Os tempos atuais não são apenas velozes, efêmeros e fugidios, mas também colocaram as incertezas no cotidiano de todos nós de maneira quase absoluta.

Essa afirmação, que poderia servir para qualquer período da história, e de certa forma assim o é, vive um frenesi, que vai do cidadão comum no seu cotidiano aos grandes desafios que a política, a economia, as tensões sociais nos impõem.

Reflito sobre isto a partir das fricções sociais no círculo de amigos, colegas e conhecidos até às leituras e notícias que nos chegam a cada segundo nos meios virtuais. Viver de maneira incerta parece ser uma marca registrada que veio para permanecer um tempo ignorado, tão incerto quanto essa sensação que nos perturba e nos desestabiliza.

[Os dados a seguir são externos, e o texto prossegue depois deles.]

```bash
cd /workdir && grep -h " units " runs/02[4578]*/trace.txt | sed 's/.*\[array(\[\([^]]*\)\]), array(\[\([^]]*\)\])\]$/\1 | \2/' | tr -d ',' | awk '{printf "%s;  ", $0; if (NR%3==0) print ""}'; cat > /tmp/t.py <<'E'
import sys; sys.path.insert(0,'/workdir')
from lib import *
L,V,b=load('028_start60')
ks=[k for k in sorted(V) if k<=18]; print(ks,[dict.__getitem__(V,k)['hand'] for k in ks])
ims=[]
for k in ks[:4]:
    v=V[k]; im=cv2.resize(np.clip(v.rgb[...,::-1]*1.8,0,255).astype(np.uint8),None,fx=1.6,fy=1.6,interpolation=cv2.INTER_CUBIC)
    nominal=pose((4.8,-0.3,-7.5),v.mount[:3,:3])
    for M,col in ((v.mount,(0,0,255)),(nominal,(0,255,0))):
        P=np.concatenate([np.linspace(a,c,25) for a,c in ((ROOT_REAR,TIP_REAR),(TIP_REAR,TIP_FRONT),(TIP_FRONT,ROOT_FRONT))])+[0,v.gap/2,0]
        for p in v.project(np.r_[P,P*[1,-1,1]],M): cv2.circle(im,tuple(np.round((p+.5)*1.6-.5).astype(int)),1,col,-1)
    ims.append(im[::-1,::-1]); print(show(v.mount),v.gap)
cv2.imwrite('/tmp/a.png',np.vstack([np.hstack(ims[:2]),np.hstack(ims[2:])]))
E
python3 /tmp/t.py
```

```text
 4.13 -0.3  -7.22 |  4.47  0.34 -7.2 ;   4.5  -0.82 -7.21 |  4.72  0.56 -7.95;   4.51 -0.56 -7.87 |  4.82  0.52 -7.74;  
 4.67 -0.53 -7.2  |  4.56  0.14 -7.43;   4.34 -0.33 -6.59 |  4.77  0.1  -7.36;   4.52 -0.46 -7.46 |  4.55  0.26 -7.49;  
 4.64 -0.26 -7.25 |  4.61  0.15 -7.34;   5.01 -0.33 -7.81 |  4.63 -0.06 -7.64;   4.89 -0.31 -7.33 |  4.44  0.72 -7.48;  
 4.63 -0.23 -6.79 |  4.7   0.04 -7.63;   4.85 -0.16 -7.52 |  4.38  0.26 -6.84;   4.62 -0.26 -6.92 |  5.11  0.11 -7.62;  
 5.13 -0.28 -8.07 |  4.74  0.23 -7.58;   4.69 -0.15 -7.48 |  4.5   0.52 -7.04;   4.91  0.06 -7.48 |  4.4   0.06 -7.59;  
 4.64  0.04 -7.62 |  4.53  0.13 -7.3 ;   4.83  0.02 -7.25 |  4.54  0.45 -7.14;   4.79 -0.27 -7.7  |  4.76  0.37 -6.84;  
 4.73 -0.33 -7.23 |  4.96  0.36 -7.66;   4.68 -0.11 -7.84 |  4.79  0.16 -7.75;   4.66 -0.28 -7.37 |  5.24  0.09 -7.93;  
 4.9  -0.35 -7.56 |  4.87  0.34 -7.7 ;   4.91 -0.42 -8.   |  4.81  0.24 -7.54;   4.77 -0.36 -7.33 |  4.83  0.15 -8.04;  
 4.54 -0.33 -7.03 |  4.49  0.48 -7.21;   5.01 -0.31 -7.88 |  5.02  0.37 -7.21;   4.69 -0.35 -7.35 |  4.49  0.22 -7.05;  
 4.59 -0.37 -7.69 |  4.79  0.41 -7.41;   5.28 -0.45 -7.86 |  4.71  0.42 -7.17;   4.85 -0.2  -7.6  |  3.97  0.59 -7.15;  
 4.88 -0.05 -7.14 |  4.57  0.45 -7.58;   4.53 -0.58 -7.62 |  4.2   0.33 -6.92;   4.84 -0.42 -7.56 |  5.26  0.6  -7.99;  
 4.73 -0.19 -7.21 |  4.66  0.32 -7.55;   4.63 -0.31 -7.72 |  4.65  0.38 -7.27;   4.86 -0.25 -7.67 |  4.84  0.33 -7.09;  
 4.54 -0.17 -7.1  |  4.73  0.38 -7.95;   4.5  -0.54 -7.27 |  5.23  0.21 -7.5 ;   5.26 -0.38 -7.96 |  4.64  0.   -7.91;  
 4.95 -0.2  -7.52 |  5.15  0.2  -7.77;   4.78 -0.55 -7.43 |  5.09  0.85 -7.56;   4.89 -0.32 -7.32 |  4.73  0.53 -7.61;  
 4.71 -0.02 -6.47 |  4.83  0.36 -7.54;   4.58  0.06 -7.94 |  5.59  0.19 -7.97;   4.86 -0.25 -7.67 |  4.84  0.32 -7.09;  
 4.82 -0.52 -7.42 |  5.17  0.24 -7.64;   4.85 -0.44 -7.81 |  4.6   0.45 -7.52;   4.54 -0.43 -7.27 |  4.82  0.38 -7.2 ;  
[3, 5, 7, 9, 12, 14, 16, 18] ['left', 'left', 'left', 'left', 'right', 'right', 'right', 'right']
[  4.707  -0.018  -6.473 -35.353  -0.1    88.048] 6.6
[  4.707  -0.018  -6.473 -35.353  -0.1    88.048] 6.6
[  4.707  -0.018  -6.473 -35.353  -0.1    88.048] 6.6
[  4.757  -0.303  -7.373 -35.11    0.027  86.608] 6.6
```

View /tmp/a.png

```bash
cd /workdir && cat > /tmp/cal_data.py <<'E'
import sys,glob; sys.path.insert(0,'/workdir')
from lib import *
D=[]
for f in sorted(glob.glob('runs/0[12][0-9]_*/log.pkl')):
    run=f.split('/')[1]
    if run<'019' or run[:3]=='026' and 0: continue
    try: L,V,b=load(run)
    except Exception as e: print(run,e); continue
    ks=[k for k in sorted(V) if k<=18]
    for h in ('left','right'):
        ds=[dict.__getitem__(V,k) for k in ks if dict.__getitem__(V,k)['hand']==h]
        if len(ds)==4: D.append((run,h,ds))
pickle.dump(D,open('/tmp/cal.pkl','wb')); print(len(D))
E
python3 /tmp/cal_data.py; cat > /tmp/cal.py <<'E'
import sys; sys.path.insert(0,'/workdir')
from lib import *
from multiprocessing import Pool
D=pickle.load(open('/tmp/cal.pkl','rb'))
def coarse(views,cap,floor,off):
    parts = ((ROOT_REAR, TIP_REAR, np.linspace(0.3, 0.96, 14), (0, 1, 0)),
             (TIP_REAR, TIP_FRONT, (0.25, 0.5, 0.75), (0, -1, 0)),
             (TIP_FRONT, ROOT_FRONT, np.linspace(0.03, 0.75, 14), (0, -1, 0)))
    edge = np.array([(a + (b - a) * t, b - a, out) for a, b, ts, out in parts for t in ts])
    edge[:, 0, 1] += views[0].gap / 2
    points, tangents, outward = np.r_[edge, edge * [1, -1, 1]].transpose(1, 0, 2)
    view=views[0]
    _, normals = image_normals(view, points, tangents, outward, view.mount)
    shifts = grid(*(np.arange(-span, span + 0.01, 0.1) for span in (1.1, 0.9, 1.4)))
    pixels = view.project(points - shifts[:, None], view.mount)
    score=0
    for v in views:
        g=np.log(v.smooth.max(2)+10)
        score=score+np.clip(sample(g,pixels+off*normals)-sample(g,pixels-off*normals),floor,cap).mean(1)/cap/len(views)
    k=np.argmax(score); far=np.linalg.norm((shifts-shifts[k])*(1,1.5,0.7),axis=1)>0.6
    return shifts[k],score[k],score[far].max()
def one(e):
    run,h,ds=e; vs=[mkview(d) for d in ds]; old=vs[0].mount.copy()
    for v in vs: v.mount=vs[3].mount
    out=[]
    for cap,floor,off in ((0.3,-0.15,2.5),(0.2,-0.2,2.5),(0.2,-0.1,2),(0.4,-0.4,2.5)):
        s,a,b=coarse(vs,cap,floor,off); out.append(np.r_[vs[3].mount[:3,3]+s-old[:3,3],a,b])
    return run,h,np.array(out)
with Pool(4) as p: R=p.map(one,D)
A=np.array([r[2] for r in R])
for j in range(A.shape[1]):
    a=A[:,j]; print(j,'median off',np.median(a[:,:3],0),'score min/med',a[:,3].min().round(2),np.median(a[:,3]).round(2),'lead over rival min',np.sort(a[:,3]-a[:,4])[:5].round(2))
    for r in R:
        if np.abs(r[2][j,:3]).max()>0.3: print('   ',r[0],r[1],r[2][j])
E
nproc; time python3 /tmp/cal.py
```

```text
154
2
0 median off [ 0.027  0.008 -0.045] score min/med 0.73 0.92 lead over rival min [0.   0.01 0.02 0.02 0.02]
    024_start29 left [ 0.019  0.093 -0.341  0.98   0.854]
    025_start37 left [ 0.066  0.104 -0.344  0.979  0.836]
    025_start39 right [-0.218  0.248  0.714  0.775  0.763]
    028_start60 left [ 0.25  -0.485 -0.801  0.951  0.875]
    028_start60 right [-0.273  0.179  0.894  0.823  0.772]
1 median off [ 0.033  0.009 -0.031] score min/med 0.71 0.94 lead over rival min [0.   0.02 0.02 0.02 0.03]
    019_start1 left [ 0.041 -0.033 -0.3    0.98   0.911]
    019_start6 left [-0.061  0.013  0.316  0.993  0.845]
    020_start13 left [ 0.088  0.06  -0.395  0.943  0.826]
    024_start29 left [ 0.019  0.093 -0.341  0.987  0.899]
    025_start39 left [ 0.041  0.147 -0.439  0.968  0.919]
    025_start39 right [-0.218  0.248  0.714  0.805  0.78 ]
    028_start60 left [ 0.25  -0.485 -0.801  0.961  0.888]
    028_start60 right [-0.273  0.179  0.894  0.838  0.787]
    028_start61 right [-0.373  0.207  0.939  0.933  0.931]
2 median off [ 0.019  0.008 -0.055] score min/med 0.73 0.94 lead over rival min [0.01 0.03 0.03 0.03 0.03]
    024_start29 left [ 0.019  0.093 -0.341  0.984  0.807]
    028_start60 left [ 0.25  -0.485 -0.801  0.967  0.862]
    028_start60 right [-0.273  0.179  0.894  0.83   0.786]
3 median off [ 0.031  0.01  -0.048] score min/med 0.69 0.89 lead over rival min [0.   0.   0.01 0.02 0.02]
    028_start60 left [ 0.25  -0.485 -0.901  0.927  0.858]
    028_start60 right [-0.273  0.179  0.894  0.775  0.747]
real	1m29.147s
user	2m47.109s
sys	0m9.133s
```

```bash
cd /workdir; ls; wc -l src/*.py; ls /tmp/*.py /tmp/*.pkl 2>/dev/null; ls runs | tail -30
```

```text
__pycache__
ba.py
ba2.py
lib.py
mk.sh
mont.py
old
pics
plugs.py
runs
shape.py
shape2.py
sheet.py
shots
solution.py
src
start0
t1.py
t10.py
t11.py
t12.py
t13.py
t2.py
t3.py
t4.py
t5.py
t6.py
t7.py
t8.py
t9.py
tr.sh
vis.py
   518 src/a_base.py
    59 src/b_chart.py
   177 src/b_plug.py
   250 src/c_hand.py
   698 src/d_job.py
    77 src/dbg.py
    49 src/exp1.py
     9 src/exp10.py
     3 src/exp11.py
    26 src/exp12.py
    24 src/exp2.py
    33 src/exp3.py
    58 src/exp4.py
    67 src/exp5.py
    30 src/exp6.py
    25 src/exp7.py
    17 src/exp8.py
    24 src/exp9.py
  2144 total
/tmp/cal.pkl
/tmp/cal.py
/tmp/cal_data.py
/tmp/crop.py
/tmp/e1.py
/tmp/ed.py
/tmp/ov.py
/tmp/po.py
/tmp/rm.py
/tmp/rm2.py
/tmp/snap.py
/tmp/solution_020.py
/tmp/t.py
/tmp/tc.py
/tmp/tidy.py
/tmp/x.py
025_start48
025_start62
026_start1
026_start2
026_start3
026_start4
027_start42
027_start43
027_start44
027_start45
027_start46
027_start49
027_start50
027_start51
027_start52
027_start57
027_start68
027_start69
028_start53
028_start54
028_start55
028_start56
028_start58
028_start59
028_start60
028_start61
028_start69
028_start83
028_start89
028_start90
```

Tivemos recentes traumas coletivos dessa possibilidade do incerto na pandemia do covid-19, que ceifou milhões de seres humanos e explicitou as incertezas de forma brutal e gigantesca ao colocar diante de nós a dúvida se estaríamos vivos a curtíssimo prazo. Incertas também foram as indicações de prevenção e tratamento que oscilaram do pouco que se sabia do vírus na pesquisa científica à inesgotável cretinice das receitas permeadas de ignorância e má-fé. Mesmo após a conquista inquestionável das primeiras vacinas que salvaram a humanidade, persistiu a incerteza fomentada pelos negacionistas da necropolítica.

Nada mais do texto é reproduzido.